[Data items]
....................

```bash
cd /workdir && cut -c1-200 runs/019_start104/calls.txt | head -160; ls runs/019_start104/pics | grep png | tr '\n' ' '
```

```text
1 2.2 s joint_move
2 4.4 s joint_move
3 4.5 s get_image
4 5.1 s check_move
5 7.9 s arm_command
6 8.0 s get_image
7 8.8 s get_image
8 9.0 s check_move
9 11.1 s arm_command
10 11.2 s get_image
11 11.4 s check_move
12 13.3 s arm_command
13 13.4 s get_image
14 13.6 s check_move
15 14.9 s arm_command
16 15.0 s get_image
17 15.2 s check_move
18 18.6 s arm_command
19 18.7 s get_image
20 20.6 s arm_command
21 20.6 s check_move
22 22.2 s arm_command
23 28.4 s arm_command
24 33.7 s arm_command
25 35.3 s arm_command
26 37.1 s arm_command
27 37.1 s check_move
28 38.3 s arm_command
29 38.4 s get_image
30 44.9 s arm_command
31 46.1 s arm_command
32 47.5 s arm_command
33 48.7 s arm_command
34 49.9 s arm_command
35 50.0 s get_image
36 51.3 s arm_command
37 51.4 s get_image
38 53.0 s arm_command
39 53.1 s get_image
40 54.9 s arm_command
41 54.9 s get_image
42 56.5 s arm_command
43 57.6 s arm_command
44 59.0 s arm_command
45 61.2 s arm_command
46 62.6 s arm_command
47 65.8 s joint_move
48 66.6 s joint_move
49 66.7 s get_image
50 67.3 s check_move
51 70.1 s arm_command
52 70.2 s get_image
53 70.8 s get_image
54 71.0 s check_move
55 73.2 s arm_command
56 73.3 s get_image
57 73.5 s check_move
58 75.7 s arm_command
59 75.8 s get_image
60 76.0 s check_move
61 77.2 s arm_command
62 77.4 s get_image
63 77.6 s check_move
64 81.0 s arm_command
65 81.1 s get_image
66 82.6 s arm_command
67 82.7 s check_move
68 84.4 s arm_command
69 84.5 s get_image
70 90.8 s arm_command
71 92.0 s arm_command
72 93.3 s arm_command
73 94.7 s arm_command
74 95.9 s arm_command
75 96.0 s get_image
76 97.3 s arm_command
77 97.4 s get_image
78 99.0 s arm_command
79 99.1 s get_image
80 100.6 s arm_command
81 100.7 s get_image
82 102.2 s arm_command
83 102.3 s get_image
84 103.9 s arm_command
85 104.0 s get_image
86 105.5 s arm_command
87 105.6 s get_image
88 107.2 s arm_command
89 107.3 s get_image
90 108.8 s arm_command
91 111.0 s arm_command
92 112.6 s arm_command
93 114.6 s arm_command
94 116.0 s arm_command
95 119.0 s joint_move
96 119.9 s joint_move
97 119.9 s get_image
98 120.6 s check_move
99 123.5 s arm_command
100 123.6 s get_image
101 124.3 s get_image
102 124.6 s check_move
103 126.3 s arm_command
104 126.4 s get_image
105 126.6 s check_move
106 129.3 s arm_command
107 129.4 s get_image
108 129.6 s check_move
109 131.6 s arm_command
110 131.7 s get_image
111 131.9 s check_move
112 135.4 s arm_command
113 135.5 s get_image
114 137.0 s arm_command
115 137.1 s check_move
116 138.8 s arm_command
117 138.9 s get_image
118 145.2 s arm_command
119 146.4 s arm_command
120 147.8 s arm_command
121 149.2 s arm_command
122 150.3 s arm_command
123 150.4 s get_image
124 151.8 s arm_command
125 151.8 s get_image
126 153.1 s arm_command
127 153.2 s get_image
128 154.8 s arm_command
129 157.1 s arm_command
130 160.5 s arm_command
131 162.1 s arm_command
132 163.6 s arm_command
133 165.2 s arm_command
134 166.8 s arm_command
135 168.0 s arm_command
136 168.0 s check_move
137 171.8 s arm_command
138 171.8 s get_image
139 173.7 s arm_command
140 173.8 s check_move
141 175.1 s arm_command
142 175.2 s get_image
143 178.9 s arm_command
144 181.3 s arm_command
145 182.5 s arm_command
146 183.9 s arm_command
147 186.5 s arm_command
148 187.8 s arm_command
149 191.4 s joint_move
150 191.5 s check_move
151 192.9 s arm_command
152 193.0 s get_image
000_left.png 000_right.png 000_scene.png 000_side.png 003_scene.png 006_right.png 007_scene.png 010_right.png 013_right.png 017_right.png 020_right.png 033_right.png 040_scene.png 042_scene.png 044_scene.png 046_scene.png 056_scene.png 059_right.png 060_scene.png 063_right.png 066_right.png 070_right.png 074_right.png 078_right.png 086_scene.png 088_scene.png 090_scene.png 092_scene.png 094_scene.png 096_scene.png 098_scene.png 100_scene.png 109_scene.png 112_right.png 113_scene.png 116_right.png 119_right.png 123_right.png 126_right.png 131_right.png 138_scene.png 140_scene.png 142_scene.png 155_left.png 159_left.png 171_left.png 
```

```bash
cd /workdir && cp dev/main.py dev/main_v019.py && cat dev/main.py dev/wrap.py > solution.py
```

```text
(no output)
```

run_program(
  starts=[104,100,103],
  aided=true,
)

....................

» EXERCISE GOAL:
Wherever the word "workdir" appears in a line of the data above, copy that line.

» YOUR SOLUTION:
cd /workdir && cut -c1-200 runs/019_start104/calls.txt | head -160; ls runs/019_start104/pics | grep png | tr '\n' ' '
cd /workdir && cp dev/main.py dev/main_v019.py && cat dev/main.py dev/wrap.py > solution.py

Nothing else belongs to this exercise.